Cavemen who roamed the earth were Meander-thals.
Archeology has taught us that our ancestors were skeletons that lived underground and drank from broken cups.
INTERVIEWER: Under special skills, you wrote you can be distant and vague?
ME: *staring out the window* Idk, maybe.
My little boy told me he wants to pass out hand sanitizers for Valentine’s Day bc he’s sick of everyone’s germs.
“I wanna be your friend, but please clean your hands first.”
roses are red
violets are blue
i hate the sounds
you make when you chew
Being illiterate and having a girlfriend would be easy. They’d be like “did you get my text?” and you could just be like “I can’t read.”
hello pervert is such a strong opener
When I get old, I’m going to buy a monster costume to terrorize people for own personal gain, like a Scooby-Doo villain.
[cop trying to cuff me] Stop. Doing. Jazz. Hands.

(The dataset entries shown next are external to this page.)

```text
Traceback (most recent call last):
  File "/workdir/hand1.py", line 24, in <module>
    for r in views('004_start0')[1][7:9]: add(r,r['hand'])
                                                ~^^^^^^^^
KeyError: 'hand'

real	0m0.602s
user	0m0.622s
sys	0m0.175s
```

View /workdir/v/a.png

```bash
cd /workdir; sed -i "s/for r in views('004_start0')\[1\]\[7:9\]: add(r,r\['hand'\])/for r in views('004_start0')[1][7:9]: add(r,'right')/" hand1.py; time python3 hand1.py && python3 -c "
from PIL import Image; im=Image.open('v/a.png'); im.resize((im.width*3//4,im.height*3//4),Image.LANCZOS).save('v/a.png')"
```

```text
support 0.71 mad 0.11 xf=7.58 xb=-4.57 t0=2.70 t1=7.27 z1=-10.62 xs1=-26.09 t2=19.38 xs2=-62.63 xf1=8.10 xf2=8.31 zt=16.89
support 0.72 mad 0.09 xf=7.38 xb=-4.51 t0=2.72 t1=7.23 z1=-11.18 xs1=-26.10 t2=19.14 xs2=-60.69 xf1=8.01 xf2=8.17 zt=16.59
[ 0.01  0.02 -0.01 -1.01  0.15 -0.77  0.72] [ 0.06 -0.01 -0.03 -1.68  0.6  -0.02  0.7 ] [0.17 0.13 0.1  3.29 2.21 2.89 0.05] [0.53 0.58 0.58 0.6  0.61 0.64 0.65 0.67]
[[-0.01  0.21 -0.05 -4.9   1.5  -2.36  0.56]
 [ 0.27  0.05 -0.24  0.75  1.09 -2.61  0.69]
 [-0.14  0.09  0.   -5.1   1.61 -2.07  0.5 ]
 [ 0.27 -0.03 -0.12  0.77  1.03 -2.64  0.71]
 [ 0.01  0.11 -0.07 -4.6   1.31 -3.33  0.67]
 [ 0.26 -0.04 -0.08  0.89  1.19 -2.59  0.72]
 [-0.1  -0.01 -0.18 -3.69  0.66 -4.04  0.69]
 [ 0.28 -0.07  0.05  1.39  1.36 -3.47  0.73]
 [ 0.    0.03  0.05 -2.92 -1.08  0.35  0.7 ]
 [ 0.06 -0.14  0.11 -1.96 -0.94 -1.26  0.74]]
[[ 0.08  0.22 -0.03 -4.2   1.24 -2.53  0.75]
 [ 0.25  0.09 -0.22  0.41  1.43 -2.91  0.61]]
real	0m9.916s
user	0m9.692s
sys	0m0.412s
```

I’m not sure how much longer I can live in the city. The seagulls, the flies, the rats. They’re all so expensive here.
I started an argument in a Yahoo! chat room back in 1999 that is still going on.
*school is cancelled indefinitely*
My kids: Mom, why are you crying?
Why yes, I do live under a rock. It’s called the moon.
If insanity is doing the same thing over & over and expecting different results, I must be sane cause I don’t even like doing things once.
My right eye is twitching like it’s at some kind of techno dance party that the rest of me wasn’t invited to.
Remember, when you’re driving in the snow, it’s important to speed up and go as fast as you can so you don’t get stuck.
Schrödinger: you see, there’s no way of knowing if the cat is alive or dead
Box: *violently shakes and hisses*
Schrödinger: … it’s a paradox
Box: *screeches threateningly*
[gf comes home after spray tanning]
Hey, orange you looking good!
“Thanks”
Anytime, pumpkin!
“You’re sweet”
You’re one in vermillion!
Crucifixion art is so depressing. Every time I look at Jesus, I can’t help thinking…I’ll never have abs like that.
Nothing like an episode of “I Didn’t Know I Was Pregnant” to make you feel like a Harvard double major.
Never share breakfast with a duck‼️
Mark Zuckerberg I know you are a new parent but it’s way more fun to tell children you are giving away their inheritance when they are teens
Mom, can I have another piece of pecan pie?
“You mean MAY, not CAN”
Ok, mom can I have another piece of pemay pie?
Soda bread tastes so good after I remove 200 raisins from each square inch of bread.
Me: Hi, yes I have a reservation for one womb with a view?
Receptionist: What?
Husband: [Exasperated sigh] we’re here for an ultrasound.
You dance like nobody is watching. I eat like that.